1. A bag contains 12 red checkers and 6 black checkers. You will randomly select two checkers, one at a time, without replacement.

(a) In how many ways can you select two checkers so that at least one of the checkers is red? List the ways.
(b) What is the probability that you select a black checker and then a red checker? Show your work.

3 answers

Hey Matt, I'm a teacher at GCA and this is the same exact problem I gave to my students. One of my student's name is also Matt. If I found out that you're one of my students, I'm giving you a zero. I will also me contacting every 10th grade teacher and, tell them to be on the look-out for a student named Matt. You will get punished for cheating.
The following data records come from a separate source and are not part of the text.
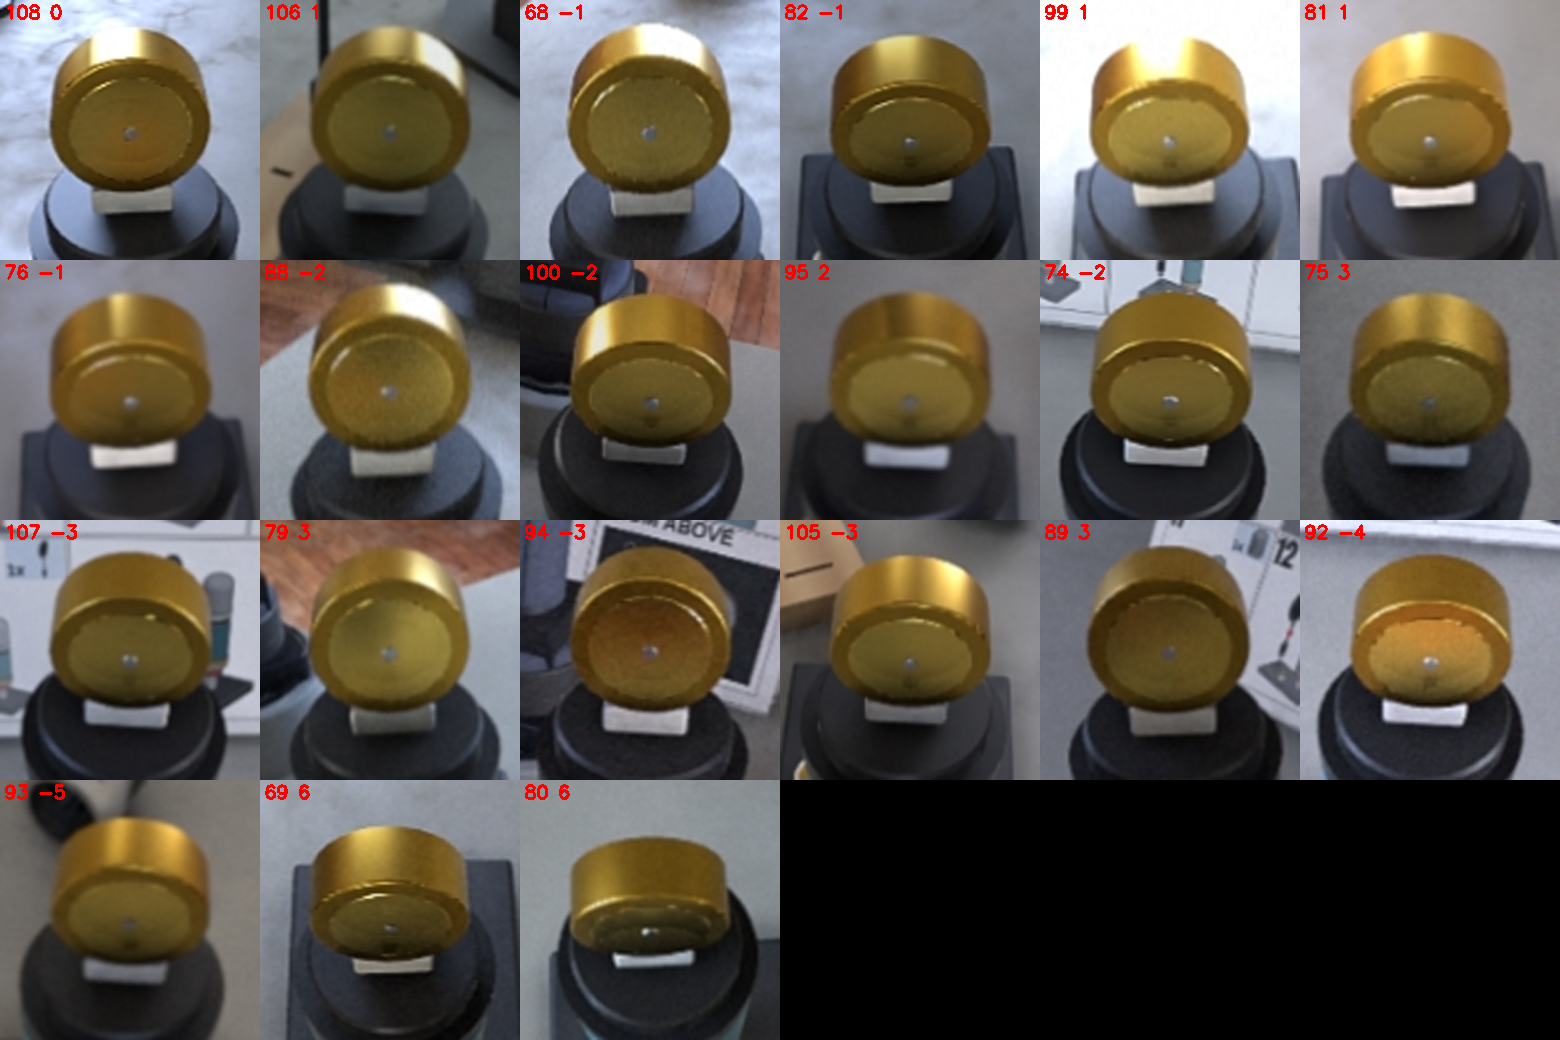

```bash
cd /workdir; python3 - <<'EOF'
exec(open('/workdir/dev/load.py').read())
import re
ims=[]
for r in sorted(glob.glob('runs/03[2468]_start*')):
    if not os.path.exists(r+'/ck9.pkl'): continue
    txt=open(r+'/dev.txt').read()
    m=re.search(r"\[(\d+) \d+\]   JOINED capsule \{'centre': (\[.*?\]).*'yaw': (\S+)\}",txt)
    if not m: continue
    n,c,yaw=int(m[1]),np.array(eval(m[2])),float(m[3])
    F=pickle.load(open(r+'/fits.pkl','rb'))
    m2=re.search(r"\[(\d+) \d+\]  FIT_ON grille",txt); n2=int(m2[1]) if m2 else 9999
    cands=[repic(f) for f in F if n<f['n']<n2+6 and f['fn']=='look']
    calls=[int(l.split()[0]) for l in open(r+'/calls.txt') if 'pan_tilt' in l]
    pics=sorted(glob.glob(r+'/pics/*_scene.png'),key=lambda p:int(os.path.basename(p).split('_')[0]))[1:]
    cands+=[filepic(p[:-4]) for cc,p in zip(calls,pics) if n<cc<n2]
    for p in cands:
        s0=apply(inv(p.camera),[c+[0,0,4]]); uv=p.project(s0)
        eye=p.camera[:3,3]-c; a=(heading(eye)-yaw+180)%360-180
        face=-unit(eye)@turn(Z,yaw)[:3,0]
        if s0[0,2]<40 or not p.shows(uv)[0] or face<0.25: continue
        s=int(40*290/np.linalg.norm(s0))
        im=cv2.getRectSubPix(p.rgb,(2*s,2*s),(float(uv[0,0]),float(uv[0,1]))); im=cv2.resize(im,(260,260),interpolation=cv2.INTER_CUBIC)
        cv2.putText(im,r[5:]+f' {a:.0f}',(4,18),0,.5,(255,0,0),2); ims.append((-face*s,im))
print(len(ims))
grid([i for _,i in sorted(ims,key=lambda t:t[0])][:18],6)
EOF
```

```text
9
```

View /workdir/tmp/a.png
Just like what Ultron said: There are... No strings on me.....
Matt got caught lmao
Matt, don't feel bad. I have a student taking the same class and despite the fact we have watched class connects and participated in lessons, we are still not sure of how to do this either. At least you are RESEARCHING how to do it instead of not turning in the assignment. Because, unless you are going into pre-med, engineering, design, genetics, etc, I can't possibly fathom giving a student a zero for attempting an assignment. Perhaps he isn't trying to cheat, but gain understanding of how to do the problem....which tells me TEACHER, there is a failure ratio somewhere. Especially when the format of education currently presented by GCA falls well below my expectations. We won't be using this again. I spend far too much time using ALEKS, Kahn Academy videos and other sources....rather than GCA's.